The Holy Family—so easy to marvel at and honor, so difficult to think of imitating. On the face of it, the family life of Jesus, Mary, ad Joseph seems too utterly unique to take as a odel for our flawed efforts at being parents and children. The virginal conception and divinity of the Child are enough to render the holy family apparently inimitable. And who anong us an hope for guidance in major decisions by way of angelic messages in dreams? And yet, I submit, this Sunday’s Scriptures do offer ways for us to relate the life of Jesus, Mary, and Joseph to our own.
When we think of Mary, Joseph, and the child Jesus in splendid, nuclear isolation, we forget two things. First, no family in first-century Palestine lived disconnected from their network of relatives. Second, and more important, their family life was lived as part of the larger family life of Israel’s covenant life with God.

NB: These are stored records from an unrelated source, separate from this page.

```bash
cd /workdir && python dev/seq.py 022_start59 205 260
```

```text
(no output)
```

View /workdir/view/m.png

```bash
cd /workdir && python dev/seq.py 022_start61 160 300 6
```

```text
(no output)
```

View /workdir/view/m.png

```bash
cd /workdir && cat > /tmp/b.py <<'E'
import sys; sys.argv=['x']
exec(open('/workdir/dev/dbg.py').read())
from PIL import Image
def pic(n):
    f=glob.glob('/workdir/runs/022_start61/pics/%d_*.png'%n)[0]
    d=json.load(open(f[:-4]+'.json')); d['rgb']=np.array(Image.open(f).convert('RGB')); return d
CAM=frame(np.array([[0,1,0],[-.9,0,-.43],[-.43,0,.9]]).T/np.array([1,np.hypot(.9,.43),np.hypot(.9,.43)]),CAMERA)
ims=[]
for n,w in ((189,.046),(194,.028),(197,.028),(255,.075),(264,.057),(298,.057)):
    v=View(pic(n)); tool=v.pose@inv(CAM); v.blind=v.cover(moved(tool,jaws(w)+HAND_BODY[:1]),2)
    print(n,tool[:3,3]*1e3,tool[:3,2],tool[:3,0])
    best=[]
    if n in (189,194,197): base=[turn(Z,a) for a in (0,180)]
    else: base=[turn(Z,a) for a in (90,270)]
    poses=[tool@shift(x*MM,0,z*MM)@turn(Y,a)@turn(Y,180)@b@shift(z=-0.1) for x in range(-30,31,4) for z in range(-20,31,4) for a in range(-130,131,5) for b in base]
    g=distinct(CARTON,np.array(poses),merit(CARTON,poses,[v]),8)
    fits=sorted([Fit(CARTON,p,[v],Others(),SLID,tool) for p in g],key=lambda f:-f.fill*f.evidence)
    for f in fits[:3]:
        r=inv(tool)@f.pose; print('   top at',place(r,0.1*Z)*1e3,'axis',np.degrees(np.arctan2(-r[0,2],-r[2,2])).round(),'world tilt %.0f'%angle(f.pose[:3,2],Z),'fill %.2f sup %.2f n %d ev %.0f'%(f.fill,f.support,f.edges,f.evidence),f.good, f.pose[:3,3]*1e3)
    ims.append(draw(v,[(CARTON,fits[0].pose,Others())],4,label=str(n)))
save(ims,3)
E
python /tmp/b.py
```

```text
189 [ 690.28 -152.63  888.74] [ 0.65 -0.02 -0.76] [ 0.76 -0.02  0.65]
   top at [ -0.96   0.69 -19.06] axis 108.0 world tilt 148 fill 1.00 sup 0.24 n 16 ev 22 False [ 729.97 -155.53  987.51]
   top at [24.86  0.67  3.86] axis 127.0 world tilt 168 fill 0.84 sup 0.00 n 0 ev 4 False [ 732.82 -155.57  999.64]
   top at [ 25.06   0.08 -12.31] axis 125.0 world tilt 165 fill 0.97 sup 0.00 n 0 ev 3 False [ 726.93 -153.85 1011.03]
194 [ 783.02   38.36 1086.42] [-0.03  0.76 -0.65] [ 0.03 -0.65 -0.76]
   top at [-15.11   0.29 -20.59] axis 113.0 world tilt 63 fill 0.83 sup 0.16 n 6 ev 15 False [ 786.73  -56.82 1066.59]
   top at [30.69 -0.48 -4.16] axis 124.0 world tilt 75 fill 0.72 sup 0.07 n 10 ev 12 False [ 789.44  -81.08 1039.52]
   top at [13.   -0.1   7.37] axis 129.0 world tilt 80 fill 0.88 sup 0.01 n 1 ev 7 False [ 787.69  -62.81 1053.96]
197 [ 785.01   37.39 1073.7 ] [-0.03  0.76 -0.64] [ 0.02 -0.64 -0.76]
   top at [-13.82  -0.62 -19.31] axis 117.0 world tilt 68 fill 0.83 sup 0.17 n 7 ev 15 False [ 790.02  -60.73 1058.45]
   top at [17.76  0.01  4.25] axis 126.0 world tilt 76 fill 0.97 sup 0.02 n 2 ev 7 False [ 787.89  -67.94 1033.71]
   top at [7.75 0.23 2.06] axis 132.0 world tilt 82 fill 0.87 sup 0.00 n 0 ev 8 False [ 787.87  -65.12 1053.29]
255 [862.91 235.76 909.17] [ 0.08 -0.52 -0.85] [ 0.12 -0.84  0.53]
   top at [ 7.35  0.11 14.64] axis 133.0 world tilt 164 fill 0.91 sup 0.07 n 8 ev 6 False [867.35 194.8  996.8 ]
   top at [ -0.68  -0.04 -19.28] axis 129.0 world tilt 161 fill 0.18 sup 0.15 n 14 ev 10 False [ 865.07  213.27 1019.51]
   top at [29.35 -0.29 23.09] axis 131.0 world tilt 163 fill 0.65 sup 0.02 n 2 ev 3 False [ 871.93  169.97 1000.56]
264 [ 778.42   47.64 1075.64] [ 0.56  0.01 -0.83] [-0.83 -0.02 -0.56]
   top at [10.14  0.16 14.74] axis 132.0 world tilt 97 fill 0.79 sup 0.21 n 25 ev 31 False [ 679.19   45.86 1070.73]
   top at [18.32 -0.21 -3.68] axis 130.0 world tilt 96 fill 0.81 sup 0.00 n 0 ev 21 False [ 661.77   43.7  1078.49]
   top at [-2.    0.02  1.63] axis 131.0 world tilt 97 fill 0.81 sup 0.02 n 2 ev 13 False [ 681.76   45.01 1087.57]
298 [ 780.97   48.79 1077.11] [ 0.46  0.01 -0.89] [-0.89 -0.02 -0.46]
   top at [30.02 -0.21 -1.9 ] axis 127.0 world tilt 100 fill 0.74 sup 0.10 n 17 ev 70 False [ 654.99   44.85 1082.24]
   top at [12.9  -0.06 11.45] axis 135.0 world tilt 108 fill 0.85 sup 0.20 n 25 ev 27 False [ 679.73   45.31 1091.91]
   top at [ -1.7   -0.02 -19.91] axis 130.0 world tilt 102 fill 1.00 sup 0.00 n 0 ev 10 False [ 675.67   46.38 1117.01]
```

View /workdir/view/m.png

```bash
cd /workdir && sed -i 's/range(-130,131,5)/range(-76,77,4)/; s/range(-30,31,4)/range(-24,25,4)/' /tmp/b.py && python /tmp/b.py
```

The passage from Sirach demonstrates the way Israelite family life was considered an expression of covenant life. Each statement Sirach makes about living the parent-child relationships refers to what those relationships mean about one’s relationship with God. Indeed those relationships are described in liturgical terms. For example, “He who honors his father is gladdened by children, and when he prays he is heard” Or again, “He obeys the Lord who brings comfort to his mother.”
When Paul speaks of right relationships in Christian community and family life, he draws upon that same sense that these human relationships derive from that larger covenant relationship. “As the Lord has forgiven you, so must you also do” “And let the peace of Christ control your hearts, the peace into which you were also called in our body.” That peace is the shalom of the covenant life lived faithfully and fully. It takes the whole covenant community to be a family. As we honor the Holy Family today, we can take their unique experience as a reminder of the covenant life with God in which all of our families can find encouragement. Just as Mary, Joseph and Jesus were not a family on their own, neither are we.